Abandonamos la aldea del Rocío viendo a los caballos en las marismas, una imagen bellísima. Tanto como esperamos que sean las playas de Doñana, hacia donde nos dirigimos. Solo la posibilidad de ver el mar ya pone de buen humor al heredero. Puede que, al final, la Señora haya obrado el milagro.
Al llegar a Mazagón nos encontramos con un camping gigantesco. Nos dicen el bloque, la calle, el número de parcela. Hay una hamburguesería. Un restaurante. Una heladería. Una piscina enorme. Una cafetería donde sirven tostadas con manteca colorá para desayunar. Una tienda donde venden pulseras con tu nombres por si se te olvida cómo te llamas. Y una mezcla musical imposible: a un lado, dos gemelos que llevan un estilismo de Pablo Iglesias muy 2015 le dan al thrash metal; al otro, un tronista solitario tira de reguetón. Las dos Españas separadas por una parcela, la nuestra. Y yo, en medio. Como siempre en la equidistancia, que no sé si será el refugio de los cobardes, pero en este momento me refugiaría donde fuera en tal de no oír nada.
El amasijo de canciones es una muestra de la gente que habita el camping. La mayoría son españoles que pasan allí las vacaciones. Es como un pueblo pequeñito, donde muchos tendrán su primer amor de verano detrás del lugar destinado a vaciar las aguas menores y mayores. Será por eso por lo que las chiquillas, después del baño, se acicalan como si fueran a ir a la entrega de los Grammy. Me admira la capacidad de las adolescentes de pintarse la raya del ojo dentro de una tienda de campaña, de pasear por las calles de arena con unas plataformas imposible, de no enredarse los aros que cuelgan de sus orejas en las ramas de los árboles, de enseñar el ombligo con garbo entre las parcelas. Nunca hay que menospreciar la capacidad de una quinceañera para hacerse un estilismo en medio de ninguna lugar. Yo, por mi parte, no sé ni cuántos días llevo con los mismos vaqueros cortos. Lo peor es que me da igual.
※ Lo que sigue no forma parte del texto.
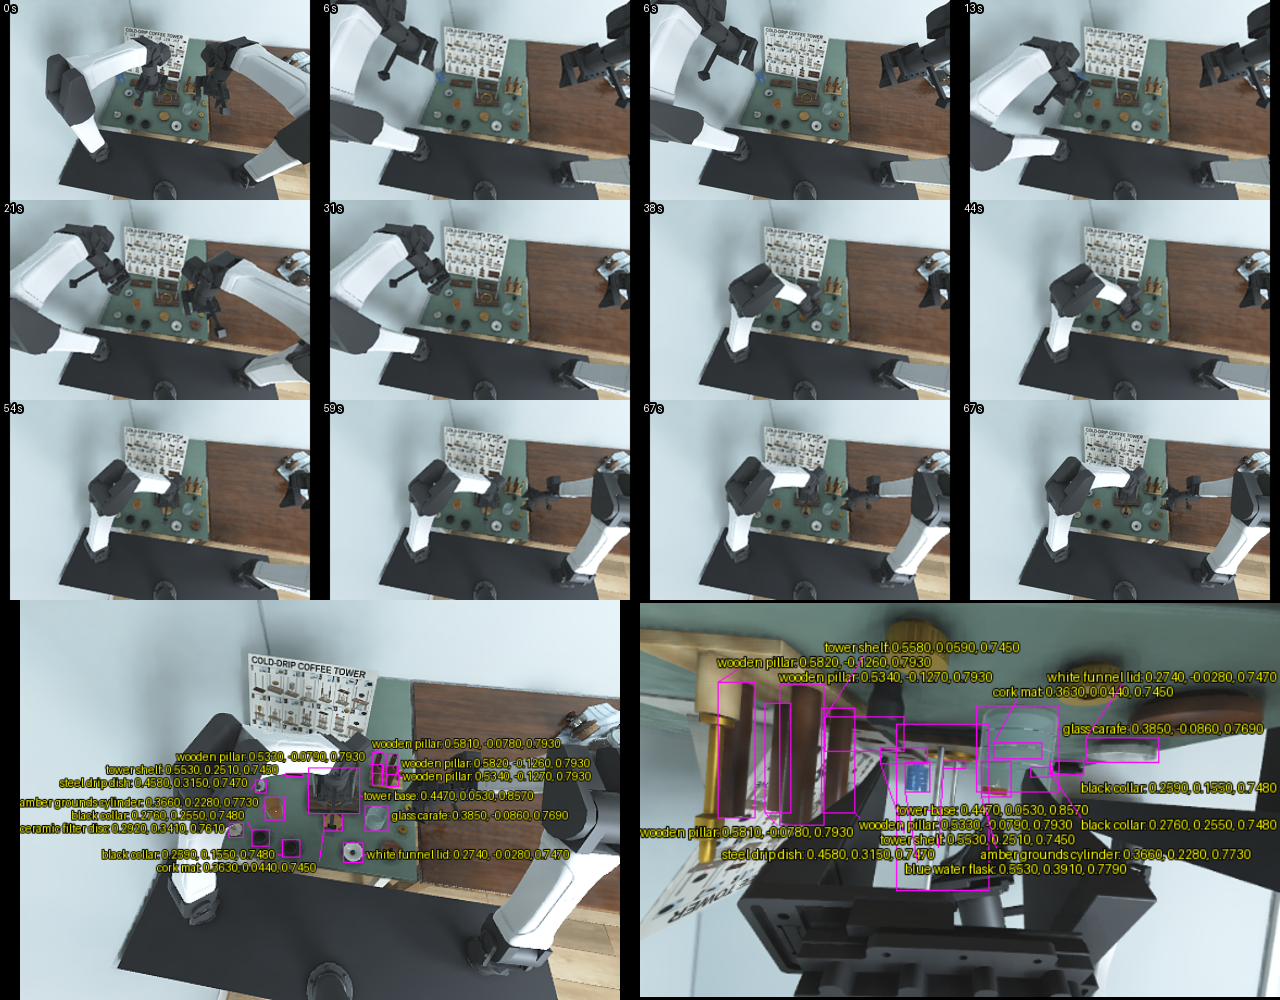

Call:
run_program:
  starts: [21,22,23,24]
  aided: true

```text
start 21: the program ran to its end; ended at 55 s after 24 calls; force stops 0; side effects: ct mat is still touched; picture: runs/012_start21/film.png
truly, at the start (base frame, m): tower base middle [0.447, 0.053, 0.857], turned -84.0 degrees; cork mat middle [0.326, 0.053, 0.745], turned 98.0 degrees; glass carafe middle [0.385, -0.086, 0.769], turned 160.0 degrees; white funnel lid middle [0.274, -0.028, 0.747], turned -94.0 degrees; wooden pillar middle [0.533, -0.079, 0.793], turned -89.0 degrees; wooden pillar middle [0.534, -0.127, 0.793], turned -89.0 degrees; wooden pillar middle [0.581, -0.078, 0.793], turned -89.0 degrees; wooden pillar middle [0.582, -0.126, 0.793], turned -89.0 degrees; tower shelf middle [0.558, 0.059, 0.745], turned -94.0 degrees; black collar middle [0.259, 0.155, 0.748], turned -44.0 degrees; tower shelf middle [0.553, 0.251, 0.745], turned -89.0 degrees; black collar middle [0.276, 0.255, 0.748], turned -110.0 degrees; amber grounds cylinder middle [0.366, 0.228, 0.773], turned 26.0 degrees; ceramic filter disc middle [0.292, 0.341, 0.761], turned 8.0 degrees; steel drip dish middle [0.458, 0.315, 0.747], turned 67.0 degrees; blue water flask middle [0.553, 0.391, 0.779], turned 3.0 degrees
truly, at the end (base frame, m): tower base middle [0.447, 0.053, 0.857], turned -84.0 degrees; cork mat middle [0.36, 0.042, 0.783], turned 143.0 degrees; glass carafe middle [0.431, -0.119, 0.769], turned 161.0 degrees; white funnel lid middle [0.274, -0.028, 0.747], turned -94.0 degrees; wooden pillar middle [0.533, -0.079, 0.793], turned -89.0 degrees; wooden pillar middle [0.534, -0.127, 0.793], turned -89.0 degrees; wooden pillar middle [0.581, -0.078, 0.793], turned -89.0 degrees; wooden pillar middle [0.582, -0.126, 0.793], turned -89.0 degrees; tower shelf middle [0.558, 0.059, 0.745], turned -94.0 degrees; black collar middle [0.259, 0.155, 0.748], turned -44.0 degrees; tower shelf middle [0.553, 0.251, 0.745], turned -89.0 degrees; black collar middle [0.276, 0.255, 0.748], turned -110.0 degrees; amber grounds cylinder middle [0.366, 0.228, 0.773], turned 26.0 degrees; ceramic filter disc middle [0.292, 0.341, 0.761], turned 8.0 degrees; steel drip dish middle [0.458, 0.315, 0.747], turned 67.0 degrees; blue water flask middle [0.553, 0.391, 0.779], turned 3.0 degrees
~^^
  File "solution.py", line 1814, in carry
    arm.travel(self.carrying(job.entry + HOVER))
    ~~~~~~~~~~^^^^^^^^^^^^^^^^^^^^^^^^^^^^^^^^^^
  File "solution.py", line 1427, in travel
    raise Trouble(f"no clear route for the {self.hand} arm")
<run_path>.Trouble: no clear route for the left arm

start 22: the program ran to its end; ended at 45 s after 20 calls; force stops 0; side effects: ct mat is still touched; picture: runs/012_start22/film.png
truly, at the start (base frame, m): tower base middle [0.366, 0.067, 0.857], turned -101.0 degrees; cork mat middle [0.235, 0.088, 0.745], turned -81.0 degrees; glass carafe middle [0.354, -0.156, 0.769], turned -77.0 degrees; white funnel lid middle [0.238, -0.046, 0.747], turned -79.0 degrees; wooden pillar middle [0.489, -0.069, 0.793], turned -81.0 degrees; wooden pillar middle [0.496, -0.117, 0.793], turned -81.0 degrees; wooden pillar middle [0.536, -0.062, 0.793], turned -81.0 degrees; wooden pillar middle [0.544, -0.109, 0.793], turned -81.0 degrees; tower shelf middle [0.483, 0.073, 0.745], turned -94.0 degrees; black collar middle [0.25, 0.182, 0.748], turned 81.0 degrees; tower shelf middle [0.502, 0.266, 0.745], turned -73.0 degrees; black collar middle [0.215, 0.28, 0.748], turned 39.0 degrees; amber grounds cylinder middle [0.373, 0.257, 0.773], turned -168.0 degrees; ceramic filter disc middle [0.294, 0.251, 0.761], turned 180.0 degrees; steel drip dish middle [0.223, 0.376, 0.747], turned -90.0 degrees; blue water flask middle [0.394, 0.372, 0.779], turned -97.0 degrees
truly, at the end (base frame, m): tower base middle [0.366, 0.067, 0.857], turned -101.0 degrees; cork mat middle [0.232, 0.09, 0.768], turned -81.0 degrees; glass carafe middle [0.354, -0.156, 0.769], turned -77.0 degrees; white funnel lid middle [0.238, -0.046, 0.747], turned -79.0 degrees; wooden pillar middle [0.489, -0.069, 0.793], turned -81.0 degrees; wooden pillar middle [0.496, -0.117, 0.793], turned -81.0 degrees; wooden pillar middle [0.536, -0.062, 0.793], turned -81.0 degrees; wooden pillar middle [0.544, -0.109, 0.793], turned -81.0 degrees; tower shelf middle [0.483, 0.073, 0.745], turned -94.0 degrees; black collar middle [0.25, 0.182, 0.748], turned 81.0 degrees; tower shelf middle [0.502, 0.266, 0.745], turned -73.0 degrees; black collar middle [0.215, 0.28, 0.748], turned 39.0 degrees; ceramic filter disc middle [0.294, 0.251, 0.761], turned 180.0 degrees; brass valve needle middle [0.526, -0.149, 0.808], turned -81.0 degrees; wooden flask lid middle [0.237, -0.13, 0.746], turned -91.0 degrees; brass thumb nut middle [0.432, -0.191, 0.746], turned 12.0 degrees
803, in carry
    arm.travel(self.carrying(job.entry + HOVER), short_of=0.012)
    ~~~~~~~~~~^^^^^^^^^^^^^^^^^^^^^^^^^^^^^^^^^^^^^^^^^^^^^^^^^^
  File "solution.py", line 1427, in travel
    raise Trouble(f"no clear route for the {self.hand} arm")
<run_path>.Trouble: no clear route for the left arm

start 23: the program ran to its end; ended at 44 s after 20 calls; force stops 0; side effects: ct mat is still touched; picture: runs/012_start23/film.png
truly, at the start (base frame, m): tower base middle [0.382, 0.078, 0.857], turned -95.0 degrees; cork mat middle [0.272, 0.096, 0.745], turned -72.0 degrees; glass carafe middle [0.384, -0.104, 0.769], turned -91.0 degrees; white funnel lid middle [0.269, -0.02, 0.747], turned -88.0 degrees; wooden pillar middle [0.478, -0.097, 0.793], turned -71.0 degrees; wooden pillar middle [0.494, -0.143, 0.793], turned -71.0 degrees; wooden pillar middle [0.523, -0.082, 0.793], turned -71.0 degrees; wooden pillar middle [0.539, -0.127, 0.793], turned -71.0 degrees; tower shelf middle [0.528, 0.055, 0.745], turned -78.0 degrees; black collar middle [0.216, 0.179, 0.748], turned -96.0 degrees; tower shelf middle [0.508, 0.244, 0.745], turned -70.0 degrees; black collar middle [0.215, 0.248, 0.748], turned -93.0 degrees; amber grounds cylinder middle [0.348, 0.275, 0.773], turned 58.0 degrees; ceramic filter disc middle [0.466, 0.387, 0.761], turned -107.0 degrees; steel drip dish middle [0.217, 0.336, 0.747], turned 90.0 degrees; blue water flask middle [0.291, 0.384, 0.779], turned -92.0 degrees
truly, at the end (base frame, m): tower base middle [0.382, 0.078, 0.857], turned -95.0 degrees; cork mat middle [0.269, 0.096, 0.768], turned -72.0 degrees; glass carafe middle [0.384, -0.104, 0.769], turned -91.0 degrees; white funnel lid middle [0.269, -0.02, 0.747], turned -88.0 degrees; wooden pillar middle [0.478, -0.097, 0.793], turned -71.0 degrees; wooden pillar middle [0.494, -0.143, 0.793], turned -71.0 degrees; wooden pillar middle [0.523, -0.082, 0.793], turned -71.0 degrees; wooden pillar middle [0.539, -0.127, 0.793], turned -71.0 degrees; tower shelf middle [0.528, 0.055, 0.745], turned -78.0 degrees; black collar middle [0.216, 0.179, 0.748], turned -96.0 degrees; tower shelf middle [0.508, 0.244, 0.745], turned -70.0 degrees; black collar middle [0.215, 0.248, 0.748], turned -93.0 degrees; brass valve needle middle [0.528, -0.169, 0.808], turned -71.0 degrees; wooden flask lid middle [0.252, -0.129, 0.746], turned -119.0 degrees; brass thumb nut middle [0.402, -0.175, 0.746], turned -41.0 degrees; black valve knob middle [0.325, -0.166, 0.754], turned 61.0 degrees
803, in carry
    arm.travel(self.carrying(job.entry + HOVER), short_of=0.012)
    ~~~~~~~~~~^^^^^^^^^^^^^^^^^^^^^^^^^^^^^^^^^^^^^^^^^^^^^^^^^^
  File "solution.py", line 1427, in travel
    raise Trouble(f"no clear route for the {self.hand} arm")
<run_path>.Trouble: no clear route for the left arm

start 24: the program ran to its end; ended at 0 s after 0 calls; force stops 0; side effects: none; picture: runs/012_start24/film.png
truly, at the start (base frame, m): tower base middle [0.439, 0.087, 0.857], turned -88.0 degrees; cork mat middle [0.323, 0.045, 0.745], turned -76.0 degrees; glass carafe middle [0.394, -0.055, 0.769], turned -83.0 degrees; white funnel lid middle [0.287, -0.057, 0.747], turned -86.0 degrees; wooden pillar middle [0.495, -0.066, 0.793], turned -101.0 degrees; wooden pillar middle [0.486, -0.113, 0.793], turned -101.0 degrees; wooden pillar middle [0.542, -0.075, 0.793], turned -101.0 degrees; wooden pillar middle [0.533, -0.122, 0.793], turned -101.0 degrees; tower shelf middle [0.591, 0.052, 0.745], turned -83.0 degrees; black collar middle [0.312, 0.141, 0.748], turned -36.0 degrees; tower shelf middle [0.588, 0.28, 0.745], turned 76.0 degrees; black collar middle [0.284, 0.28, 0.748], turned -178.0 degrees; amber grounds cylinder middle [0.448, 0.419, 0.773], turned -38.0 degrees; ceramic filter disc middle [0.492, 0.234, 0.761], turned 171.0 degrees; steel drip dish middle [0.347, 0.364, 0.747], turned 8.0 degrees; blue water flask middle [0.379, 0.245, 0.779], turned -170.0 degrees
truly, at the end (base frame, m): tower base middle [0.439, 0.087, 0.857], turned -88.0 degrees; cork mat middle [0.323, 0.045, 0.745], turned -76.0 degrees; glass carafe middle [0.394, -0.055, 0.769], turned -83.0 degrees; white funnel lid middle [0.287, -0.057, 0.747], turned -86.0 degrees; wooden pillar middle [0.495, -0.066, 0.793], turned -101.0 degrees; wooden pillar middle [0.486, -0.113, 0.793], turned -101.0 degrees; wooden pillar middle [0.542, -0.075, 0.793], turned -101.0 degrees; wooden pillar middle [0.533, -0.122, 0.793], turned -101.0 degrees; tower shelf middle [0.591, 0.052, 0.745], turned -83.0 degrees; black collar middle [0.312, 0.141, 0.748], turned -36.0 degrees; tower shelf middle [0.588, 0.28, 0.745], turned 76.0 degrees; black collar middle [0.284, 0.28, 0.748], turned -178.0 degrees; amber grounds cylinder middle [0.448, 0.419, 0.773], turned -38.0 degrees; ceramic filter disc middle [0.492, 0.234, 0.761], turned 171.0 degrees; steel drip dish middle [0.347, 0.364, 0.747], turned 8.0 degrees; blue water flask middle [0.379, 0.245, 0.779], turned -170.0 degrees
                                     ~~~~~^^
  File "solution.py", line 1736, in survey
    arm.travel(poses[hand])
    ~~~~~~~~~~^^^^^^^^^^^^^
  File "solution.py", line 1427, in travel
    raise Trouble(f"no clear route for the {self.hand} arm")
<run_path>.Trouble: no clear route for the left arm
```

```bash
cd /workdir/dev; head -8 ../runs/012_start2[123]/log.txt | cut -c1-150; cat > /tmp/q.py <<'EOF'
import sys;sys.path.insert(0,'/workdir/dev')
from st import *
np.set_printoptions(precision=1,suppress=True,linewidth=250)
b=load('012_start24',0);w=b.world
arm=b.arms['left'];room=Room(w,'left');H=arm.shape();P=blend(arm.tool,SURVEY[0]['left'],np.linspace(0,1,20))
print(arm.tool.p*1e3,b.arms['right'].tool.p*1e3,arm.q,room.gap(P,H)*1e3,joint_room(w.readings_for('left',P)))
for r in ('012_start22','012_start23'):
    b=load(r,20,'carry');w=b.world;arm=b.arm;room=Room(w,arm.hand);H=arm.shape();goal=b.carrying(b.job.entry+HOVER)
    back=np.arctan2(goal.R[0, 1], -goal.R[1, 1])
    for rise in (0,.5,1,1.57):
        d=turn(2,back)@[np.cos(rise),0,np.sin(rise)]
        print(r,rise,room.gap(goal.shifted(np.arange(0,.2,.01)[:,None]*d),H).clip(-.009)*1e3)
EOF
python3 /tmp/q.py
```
Y, al fin, el Atlántico. Las playas de Doñana son enormes, no se ve dónde empiezan ni dónde acaban. Acostumbrada al Mar Menor, tan pequeño, tan limitado, este horizonte libre y limpio me desconcierta y me abruma. Paseamos por una arena finísima y blanca, respiramos el aire lleno de sal, sonreímos. Junto al mar siempre nos reconocemos.
Mañana nos vamos a Portugal. La Temblorosa está nerviosa. Y nosotros. Aunque llevo un libro de Pessoa entre las camisetas para ambientarme, en portugués sólo sé decir cosas de chicha, como 'polvo', 'presunto' y 'frango'. Y 'gordura', que es grasa. Qué término tan apropiado. Porque, para gordura, la que voy a tener yo a la vuelta de la peregrinación, con esta dieta tan equilibrada que llevamos. Debería de haberle pedido a la Virgen del Rocío que hiciera el milagro máximo: comer sin engordar. Pero se me ha olvidado. Qué cabeza la mía, leñe.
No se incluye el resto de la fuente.